Baptized for the dead?

If you read all of 1 Corinthians 15, the resurrection chapter, that I referred to yesterday, you would have come across one of the “hard passages” in the Bible:

Otherwise, what do people mean by being baptized on behalf of the dead? If the dead are not raised at all, why are people baptized on their behalf? (1 Corinthians 15.29, ESV)

Baptized for the dead? It’s the only reference to such a thing in the entire Bible. The Mormons have built an entire enterprise around it, resulting in one of the best sources of genealogical data in the world. The rest of us are pretty sure that there’s no merit in being baptized for someone who has died, but what are we to do with 1 Corinthians 15.29?

The best explanation I have seen is in The Passion Translation. It’s one of those, “Why didn’t I think of that?” Here is the note:

This is one of the most puzzling verses in all the New Testament. Bible scholars are divided over its meaning, with nearly two hundred interpretations offered. Paul is not condemning nor commending this practice, but merely using it as evidence that the hope of resurrection life after death for the believer is widely believed. Apparently, some believers were baptized in hopes of benefitting those who died before receiving baptism. This practice is not mentioned anywhere else in the Bible nor in other writings of the earliest church fathers.

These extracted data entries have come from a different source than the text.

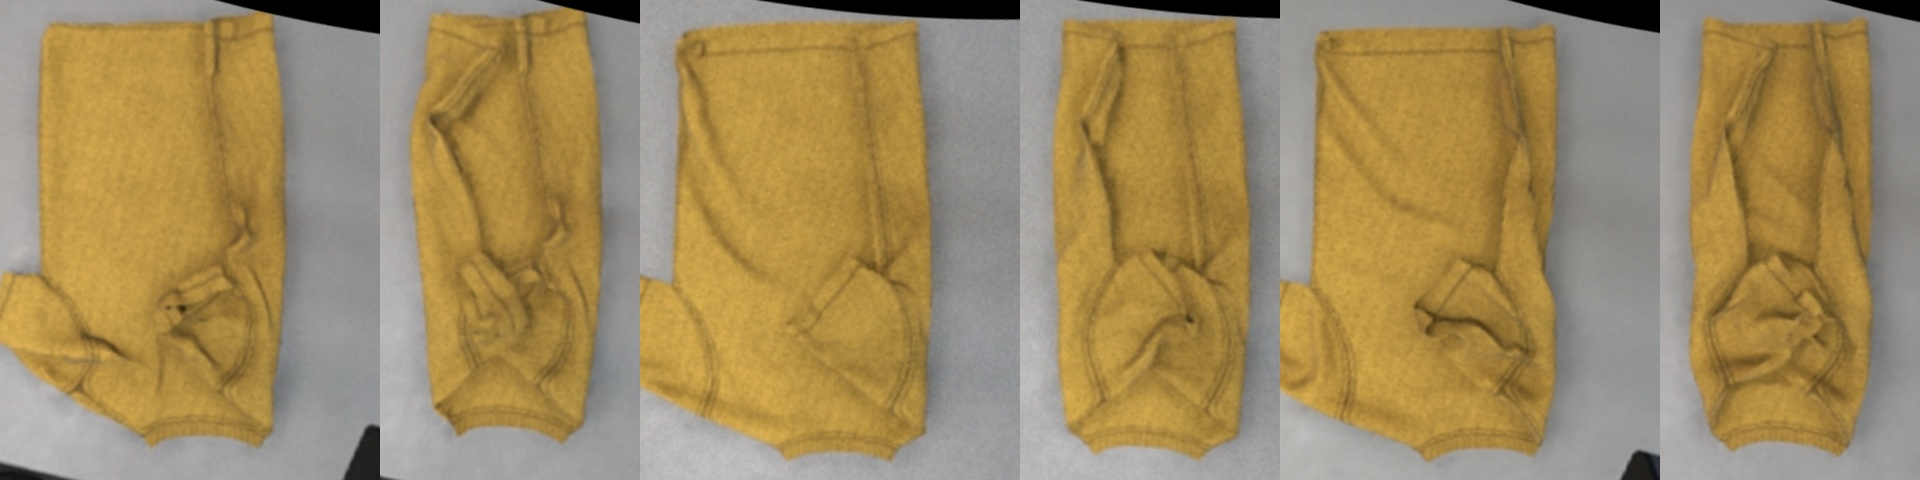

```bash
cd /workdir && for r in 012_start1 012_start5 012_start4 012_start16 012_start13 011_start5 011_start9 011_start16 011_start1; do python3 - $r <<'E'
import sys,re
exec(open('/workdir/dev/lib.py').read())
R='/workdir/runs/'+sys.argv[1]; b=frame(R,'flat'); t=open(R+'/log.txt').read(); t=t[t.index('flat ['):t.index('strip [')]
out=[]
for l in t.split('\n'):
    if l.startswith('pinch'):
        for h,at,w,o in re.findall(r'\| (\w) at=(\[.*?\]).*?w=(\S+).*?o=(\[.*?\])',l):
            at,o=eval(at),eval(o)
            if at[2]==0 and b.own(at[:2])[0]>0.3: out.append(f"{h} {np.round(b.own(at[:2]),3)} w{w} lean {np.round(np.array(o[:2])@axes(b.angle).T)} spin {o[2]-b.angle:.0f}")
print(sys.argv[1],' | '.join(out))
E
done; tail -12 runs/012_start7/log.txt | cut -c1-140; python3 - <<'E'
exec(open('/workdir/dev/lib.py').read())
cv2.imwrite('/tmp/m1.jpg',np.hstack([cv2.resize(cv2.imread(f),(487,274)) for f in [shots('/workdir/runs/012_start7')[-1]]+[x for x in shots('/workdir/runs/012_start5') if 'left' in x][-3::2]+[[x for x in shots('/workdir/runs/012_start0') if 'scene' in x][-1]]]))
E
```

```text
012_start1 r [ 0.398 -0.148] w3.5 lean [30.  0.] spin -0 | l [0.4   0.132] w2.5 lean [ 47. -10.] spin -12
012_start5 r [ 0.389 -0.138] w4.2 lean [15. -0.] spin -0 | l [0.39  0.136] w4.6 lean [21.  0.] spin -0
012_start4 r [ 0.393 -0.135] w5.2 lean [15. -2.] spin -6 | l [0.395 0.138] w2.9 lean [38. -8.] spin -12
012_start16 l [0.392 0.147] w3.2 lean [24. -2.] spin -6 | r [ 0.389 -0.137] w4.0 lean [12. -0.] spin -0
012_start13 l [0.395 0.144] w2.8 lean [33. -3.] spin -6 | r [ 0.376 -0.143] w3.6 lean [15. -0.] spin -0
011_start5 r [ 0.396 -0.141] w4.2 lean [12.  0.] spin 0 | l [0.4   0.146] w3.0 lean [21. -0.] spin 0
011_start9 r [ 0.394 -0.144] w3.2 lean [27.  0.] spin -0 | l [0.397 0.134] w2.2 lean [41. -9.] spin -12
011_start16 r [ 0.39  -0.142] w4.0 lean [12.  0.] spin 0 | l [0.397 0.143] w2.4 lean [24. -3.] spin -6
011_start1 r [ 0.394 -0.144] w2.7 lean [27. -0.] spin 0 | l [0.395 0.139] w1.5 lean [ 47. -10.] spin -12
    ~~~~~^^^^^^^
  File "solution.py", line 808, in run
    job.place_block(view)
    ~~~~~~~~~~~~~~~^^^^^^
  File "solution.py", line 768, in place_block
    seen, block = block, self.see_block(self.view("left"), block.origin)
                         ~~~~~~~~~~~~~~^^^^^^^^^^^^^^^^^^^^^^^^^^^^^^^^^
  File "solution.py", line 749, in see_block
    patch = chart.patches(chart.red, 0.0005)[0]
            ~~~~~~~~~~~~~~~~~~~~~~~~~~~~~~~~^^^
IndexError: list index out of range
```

Two hundred interpretations! But here is the simplest: it means what it says. People were being baptized for the dead. That means that people believed in the resurrection of the dead, something that some in Corinth were doubting. That’s the whole purpose of 1 Corinthians 15 – to make a case for the resurrection. “Paul is not condemning or commending this practice, but merely using it as evidence…”

The larger principle is that just because someone did something and the Bible records it, doesn’t make it right. For example, I’ve always been bothered by the end of Ezra, where Ezra makes the people send away the foreign wives that they had married. (See Ezra 9 and 10.) They’re already married! They’ve had children! Wouldn’t it be better to keep them in the fold so they could learn about God? What’s the message?

My friend Dr. Willie Peterson, who was a professor at Dallas Seminary, gave me a clear answer: Ezra was wrong! Again, just because a person did something, and it’s recorded in the Bible, doesn’t make it right.

For the rest of you who are in mixed marriages—Christian married to nonChristian—we have no explicit command from the Master. So this is what you must do. If you are a man with a wife who is not a believer but who still wants to live with you, hold on to her. If you are a woman with a husband who is not a believer but he wants to live with you, hold on to him. The unbelieving husband shares to an extent in the holiness of his wife, and the unbelieving wife is likewise touched by the holiness of her husband. Otherwise, your children would be left out; as it is, they also are included in the spiritual purposes of God. (1 Corinthians 7.12 – 14, MSG)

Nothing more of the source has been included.